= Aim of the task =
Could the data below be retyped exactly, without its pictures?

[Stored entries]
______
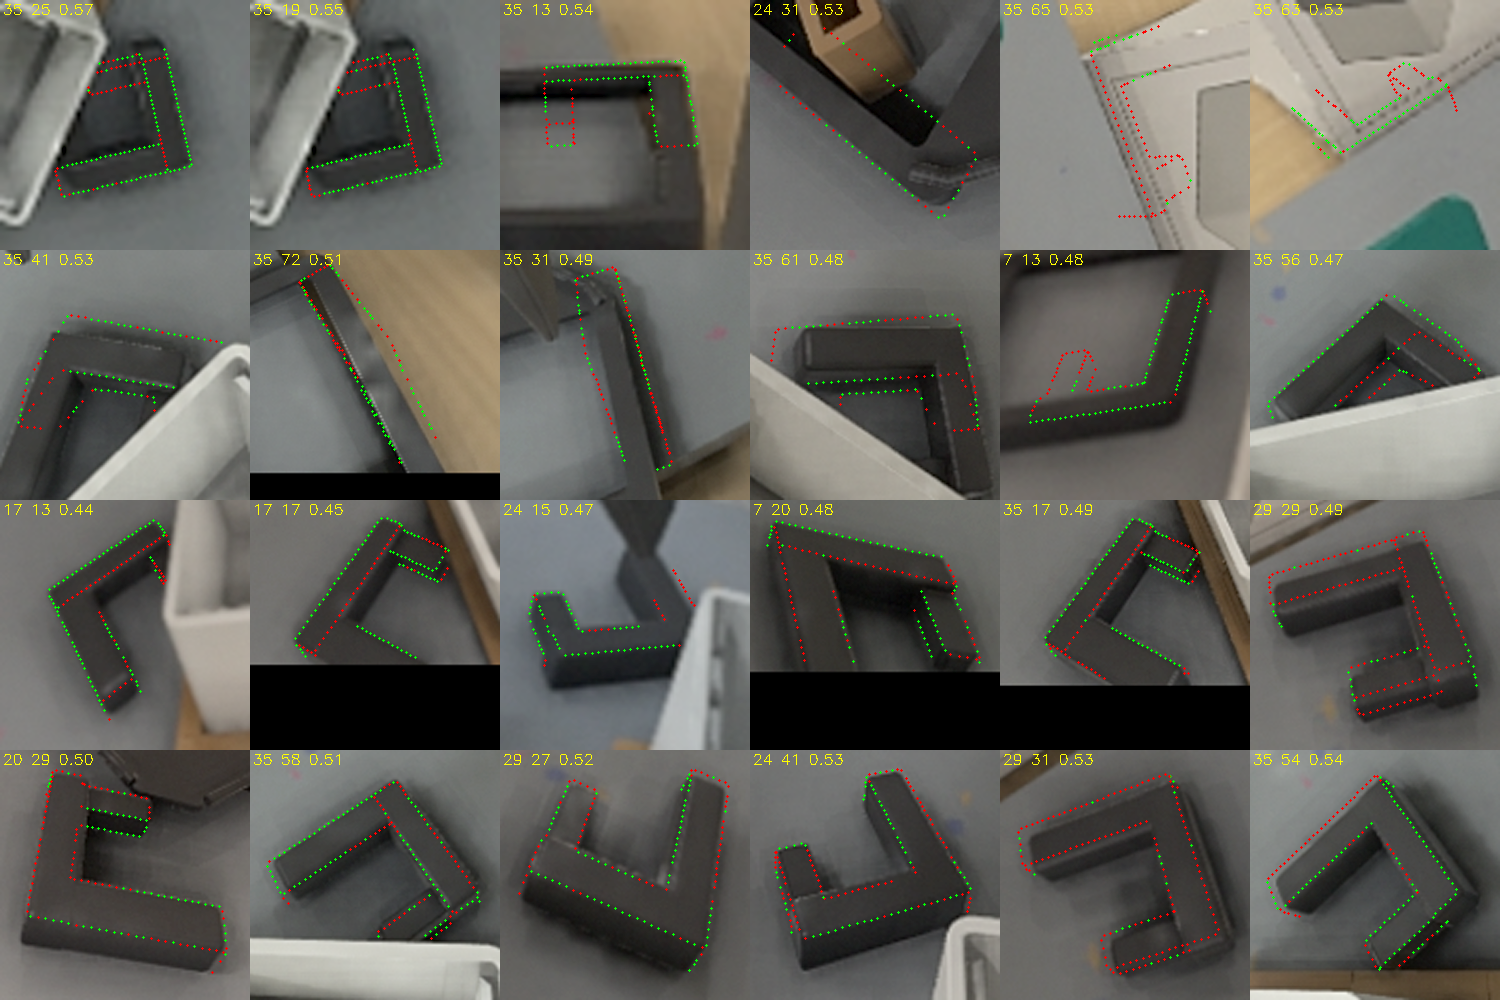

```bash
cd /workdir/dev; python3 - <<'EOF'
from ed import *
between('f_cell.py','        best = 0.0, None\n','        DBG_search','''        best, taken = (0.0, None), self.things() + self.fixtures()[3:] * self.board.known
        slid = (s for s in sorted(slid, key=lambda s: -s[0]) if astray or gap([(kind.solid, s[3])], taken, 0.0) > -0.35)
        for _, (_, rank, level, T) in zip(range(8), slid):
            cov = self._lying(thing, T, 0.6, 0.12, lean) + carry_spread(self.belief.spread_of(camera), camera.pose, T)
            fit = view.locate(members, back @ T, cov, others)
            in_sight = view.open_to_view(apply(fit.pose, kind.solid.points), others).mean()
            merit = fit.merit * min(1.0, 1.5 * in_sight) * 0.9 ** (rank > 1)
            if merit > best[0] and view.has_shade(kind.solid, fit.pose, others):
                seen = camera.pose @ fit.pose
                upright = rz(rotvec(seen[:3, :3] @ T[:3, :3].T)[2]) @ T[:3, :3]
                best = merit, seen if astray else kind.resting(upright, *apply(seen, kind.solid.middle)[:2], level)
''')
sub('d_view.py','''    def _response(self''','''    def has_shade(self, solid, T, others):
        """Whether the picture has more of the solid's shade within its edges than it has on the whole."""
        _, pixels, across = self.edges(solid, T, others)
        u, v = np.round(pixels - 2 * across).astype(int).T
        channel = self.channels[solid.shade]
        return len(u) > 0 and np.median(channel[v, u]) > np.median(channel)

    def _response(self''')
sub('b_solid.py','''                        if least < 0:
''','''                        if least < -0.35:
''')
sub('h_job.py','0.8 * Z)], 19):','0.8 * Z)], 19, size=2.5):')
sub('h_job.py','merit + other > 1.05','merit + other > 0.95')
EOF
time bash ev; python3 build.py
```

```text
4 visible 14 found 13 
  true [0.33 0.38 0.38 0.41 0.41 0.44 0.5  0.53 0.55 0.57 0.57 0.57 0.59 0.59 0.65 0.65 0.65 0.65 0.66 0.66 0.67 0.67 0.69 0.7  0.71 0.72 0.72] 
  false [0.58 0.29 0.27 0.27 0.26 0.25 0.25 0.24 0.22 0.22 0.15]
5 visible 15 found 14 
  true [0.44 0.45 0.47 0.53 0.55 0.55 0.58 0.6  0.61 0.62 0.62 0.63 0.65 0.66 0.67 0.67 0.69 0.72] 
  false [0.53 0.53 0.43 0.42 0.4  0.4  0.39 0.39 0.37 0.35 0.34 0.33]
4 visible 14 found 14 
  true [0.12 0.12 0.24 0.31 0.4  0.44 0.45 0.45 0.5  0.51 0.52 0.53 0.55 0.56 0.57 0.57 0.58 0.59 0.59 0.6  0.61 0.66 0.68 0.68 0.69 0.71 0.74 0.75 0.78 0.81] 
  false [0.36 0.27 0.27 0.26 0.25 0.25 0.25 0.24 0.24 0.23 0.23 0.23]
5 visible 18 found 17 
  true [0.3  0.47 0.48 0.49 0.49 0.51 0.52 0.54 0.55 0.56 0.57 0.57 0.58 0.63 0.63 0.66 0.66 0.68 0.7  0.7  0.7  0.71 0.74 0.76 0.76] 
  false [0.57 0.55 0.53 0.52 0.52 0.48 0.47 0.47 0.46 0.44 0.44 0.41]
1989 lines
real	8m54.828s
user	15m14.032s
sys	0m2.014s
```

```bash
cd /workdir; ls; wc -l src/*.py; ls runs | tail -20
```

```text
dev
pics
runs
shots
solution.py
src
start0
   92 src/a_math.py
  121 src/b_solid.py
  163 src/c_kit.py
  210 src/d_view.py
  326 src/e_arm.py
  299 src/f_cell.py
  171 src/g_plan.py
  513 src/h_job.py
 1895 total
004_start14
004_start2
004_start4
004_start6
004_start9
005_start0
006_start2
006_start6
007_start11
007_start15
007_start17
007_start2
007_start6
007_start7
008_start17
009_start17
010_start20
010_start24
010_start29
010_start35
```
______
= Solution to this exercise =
```bash
cd /workdir/dev; python3 - <<'EOF'
from ed import *
between('f_cell.py','        best = 0.0, None\n','        DBG_search','''        best, taken = (0.0, None), self.things() + self.fixtures()[3:] * self.board.known
        slid = (s for s in sorted(slid, key=lambda s: -s[0]) if astray or gap([(kind.solid, s[3])], taken, 0.0) > -0.35)
        for _, (_, rank, level, T) in zip(range(8), slid):
            cov = self._lying(thing, T, 0.6, 0.12, lean) + carry_spread(self.belief.spread_of(camera), camera.pose, T)
            fit = view.locate(members, back @ T, cov, others)
            in_sight = view.open_to_view(apply(fit.pose, kind.solid.points), others).mean()
            merit = fit.merit * min(1.0, 1.5 * in_sight) * 0.9 ** (rank > 1)
            if merit > best[0] and view.has_shade(kind.solid, fit.pose, others):
                seen = camera.pose @ fit.pose
                upright = rz(rotvec(seen[:3, :3] @ T[:3, :3].T)[2]) @ T[:3, :3]
                best = merit, seen if astray else kind.resting(upright, *apply(seen, kind.solid.middle)[:2], level)
''')
sub('d_view.py','''    def _response(self''','''    def has_shade(self, solid, T, others):
        """Whether the picture has more of the solid's shade within its edges than it has on the whole."""
        _, pixels, across = self.edges(solid, T, others)
        u, v = np.round(pixels - 2 * across).astype(int).T
        channel = self.channels[solid.shade]
        return len(u) > 0 and np.median(channel[v, u]) > np.median(channel)

    def _response(self''')
sub('b_solid.py','''                        if least < 0:
''','''                        if least < -0.35:
''')
sub('h_job.py','0.8 * Z)], 19):','0.8 * Z)], 19, size=2.5):')
sub('h_job.py','merit + other > 1.05','merit + other > 0.95')
EOF
time bash ev; python3 build.py
```

```text
4 visible 14 found 13 
  true [0.33 0.38 0.38 0.41 0.41 0.44 0.5  0.53 0.55 0.57 0.57 0.57 0.59 0.59 0.65 0.65 0.65 0.65 0.66 0.66 0.67 0.67 0.69 0.7  0.71 0.72 0.72] 
  false [0.58 0.29 0.27 0.27 0.26 0.25 0.25 0.24 0.22 0.22 0.15]
5 visible 15 found 14 
  true [0.44 0.45 0.47 0.53 0.55 0.55 0.58 0.6  0.61 0.62 0.62 0.63 0.65 0.66 0.67 0.67 0.69 0.72] 
  false [0.53 0.53 0.43 0.42 0.4  0.4  0.39 0.39 0.37 0.35 0.34 0.33]
4 visible 14 found 14 
  true [0.12 0.12 0.24 0.31 0.4  0.44 0.45 0.45 0.5  0.51 0.52 0.53 0.55 0.56 0.57 0.57 0.58 0.59 0.59 0.6  0.61 0.66 0.68 0.68 0.69 0.71 0.74 0.75 0.78 0.81] 
  false [0.36 0.27 0.27 0.26 0.25 0.25 0.25 0.24 0.24 0.23 0.23 0.23]
5 visible 18 found 17 
  true [0.3  0.47 0.48 0.49 0.49 0.51 0.52 0.54 0.55 0.56 0.57 0.57 0.58 0.63 0.63 0.66 0.66 0.68 0.7  0.7  0.7  0.71 0.74 0.76 0.76] 
  false [0.57 0.55 0.53 0.52 0.52 0.48 0.47 0.47 0.46 0.44 0.44 0.41]
1989 lines
real	8m54.828s
user	15m14.032s
sys	0m2.014s
```

```bash
cd /workdir; ls; wc -l src/*.py; ls runs | tail -20
```

```text
dev
pics
runs
shots
solution.py
src
start0
   92 src/a_math.py
  121 src/b_solid.py
  163 src/c_kit.py
  210 src/d_view.py
  326 src/e_arm.py
  299 src/f_cell.py
  171 src/g_plan.py
  513 src/h_job.py
 1895 total
004_start14
004_start2
004_start4
004_start6
004_start9
005_start0
006_start2
006_start6
007_start11
007_start15
007_start17
007_start2
007_start6
007_start7
008_start17
009_start17
010_start20
010_start24
010_start29
010_start35
```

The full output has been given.